Beim Last-Minute-Anbieter L'TUR staunten die Verantwortlichen: 30 Prozent mehr Buchungen im Mai und fast eine Verdopplung in den ersten beiden Juni-Wochen brachten die Buchungsmaschinerie auf Hochtouren. "Last Minute ist so angesagt wie seit fünf Jahren nicht mehr", sagt L'TUR-Chef Markus Orth und zeigt sich überzeugt: "Nie waren mehr Deutsche bereit, auf den letzten Drücker zu buchen." Laut L'TUR-Sprecherin Nina Meyer hat der Mai-Trend auch im Juni angehalten.

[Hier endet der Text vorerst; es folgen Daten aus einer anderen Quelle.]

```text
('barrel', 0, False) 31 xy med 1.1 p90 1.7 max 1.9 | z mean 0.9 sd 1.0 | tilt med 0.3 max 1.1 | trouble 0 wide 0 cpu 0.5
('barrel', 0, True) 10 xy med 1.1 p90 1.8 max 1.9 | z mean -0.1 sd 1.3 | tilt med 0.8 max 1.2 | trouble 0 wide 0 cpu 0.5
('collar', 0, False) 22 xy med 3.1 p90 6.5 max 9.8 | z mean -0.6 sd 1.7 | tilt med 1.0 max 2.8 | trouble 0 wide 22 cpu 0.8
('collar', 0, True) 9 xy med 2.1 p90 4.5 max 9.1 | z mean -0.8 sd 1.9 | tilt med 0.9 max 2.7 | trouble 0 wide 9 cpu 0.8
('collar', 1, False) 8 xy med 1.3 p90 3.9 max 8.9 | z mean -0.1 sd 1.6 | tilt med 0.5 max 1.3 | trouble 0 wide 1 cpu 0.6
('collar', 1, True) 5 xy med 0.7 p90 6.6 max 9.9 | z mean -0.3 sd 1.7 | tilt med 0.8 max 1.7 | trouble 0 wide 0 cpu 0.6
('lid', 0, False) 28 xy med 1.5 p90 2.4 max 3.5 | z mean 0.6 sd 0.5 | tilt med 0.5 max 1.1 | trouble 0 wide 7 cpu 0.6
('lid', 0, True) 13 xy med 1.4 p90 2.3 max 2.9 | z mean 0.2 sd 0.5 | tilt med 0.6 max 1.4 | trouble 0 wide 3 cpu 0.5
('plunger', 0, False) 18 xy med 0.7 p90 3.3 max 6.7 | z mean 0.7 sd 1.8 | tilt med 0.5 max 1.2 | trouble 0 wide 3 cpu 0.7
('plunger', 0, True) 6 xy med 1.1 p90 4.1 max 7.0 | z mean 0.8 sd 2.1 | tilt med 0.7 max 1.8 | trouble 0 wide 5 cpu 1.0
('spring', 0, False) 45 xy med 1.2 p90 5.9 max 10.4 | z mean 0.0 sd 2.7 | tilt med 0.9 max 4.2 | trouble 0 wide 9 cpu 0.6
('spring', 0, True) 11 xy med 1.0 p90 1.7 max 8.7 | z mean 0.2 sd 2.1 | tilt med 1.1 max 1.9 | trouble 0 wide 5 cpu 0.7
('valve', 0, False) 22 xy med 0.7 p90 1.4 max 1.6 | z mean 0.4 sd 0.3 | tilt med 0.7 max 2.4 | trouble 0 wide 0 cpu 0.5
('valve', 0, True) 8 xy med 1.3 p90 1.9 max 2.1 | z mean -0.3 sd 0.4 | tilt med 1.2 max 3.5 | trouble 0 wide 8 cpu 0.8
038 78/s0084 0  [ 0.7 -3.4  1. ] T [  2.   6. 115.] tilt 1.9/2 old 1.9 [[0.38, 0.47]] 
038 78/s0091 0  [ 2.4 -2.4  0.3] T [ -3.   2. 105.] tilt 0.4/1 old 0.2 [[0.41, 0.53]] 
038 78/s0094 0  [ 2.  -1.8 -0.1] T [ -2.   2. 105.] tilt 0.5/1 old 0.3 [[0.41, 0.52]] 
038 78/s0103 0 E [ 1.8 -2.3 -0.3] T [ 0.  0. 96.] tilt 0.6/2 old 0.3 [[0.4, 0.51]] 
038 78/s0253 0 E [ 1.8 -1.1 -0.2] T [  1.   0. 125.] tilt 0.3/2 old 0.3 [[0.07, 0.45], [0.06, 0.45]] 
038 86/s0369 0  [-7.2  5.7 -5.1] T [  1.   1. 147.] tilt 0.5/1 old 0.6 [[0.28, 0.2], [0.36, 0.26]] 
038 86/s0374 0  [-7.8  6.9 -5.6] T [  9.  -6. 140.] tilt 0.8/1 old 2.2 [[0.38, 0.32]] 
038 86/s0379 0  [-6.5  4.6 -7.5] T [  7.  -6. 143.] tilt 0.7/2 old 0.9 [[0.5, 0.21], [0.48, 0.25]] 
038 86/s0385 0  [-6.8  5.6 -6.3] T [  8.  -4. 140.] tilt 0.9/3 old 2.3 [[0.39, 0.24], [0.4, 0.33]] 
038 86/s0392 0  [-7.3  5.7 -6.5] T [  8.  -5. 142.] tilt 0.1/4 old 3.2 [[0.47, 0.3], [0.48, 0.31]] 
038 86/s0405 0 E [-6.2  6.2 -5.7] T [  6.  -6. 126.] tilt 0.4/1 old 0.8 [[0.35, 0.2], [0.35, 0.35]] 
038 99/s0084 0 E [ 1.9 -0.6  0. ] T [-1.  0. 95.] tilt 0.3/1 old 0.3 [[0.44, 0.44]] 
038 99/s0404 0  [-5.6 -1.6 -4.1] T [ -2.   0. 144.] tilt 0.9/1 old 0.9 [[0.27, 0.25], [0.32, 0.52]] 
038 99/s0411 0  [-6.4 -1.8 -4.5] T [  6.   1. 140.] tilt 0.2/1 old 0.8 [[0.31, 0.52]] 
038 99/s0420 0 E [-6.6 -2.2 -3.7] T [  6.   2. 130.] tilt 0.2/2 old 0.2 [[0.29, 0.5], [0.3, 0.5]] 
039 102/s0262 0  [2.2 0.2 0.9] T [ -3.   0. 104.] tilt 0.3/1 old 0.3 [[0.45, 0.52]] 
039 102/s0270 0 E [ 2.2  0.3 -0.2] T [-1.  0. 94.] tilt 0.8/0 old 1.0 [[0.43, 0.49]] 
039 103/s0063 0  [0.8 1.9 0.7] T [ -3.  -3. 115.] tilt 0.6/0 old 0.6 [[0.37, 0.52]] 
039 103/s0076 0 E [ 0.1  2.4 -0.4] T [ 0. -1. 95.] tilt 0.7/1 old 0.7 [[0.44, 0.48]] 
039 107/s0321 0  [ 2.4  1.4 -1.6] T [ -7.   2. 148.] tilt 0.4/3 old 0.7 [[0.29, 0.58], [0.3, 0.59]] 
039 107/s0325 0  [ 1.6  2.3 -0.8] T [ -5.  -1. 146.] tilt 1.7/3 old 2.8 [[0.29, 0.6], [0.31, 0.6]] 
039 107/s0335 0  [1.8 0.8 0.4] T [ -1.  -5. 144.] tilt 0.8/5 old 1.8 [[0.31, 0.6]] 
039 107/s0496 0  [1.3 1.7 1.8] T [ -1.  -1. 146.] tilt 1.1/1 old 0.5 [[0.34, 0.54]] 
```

Nun könnte man die Aussagen des L'TUR als plattes Marketing abtun. Schließlich macht die Tochtergesellschaft des weltgrößten Reisekonzerns TUI den Löwenanteil ihres Geschäfts mit Kurzfrist-Reisen - das heißt Buchungen ab sechs Wochen und kürzer vor Reisebeginn. Doch auch das Internet-Portal Expedia, das wie jedes klassische Reisebüro die Sommerkataloge der großen Veranstalter schon seit Herbst im Programm hat, bestätigt den Trend zur Entscheidung in letzter Minute. Schon jetzt gebe es 24 Prozent mehr Last-Minute-Buchungen als vor einem Jahr, sagt Expedia-Marketing-Direktor Timothee de Roux.

Dabei hat der Sommer erst begonnen, die Nachsaison steht noch komplett aus. Weil bis dahin nicht mehr viel Zeit ist, dürfte der Anteil der Kurzfrist-Buchungen weiter wachsen. So wollen laut einer Umfrage des Branchenverbandes BITKOM alleine noch fünf Millionen Deutsche ihren Urlaub in den kommenden Wochen im Internet klarmachen.

Hoher Preisdruck

Europas größte Reiseveranstalter können sich dem Preisdruck kaum verschließen. "Die Leute werden ihren Urlaub noch buchen, aber sie machen das eben später", hatte Thomas-Cook-Chef Manny Fontenla-Novoa Anfang des Jahres vorausgesagt, als Buchungsrückgänge von 15 Prozent und mehr die Branche erschütterten. Laut einer GfK-Umfrage wollen in diesem Sommer trotz der wirtschaftlichen Unsicherheit tatsächlich kaum weniger Menschen verreisen als noch 2008. TUI-Deutschland-Chef Volker Böttcher sieht deshalb noch gute Chancen. Dass so viele ihre Entscheidung bis jetzt hinauszögerten, drückte allerdings auf die Preise.

So meldete die TUI-Tochter TUI Travel, zu der TUI Deutschland gehört, bereits im Mai einen Preisrückgang von zwei Prozent für den deutschen Markt. Thomas Cook sprach damals zwar noch von einem leichten Preisanstieg. Dieser könnte aber schnell wieder aufgefressen werden, wenn die Last-Minute-Quote steigt. Kurzfrist-Urlaube kosten in manchen Fällen nur halb so viel wie im Katalog angegeben. Bereits vor Wochen haben die großen Reiseveranstalter deshalb die Hoteliers nachträglich im Preis gedrückt, um die Reisen nicht am Ende mit Verlust verkaufen zu müssen. Thomas Cook will in Deutschland nach Möglichkeit an jeder Buchung sogar noch mehr verdienen als vor einem Jahr - damals lag die sogenannte operative Marge bei drei Prozent des Umsatzes.

Für die Kurzentschlossenen kann der Last-Minute-Trend dennoch bedeuten: Mehr Urlaub für weniger Geld. Manch einer dürfte sich ärgern, seinen Sommerurlaub mit dem Frühbucher-Rabatt im Jänner gebucht zu haben. Zum einen gewähren manche Veranstalter diesen Nachlass inzwischen noch zwei Tage vor Reisebeginn. Zum anderen können die Last-Minute-Preise oft noch deutlich darunter liegen. Trotzdem sollten Urlauber genau hinschauen. "Dass die Nachfrage sich so weit nach hinten verschoben hat, muss nicht automatisch bedeuten, dass die Preise deutlich sinken", sagt die Branchenexpertin der NORD/LB, Martina Noß. Und auch L'TUR-Sprecherin Nina Meyer rät, im Internet genau zu prüfen, ob "man ein wirkliches Schnäppchen macht".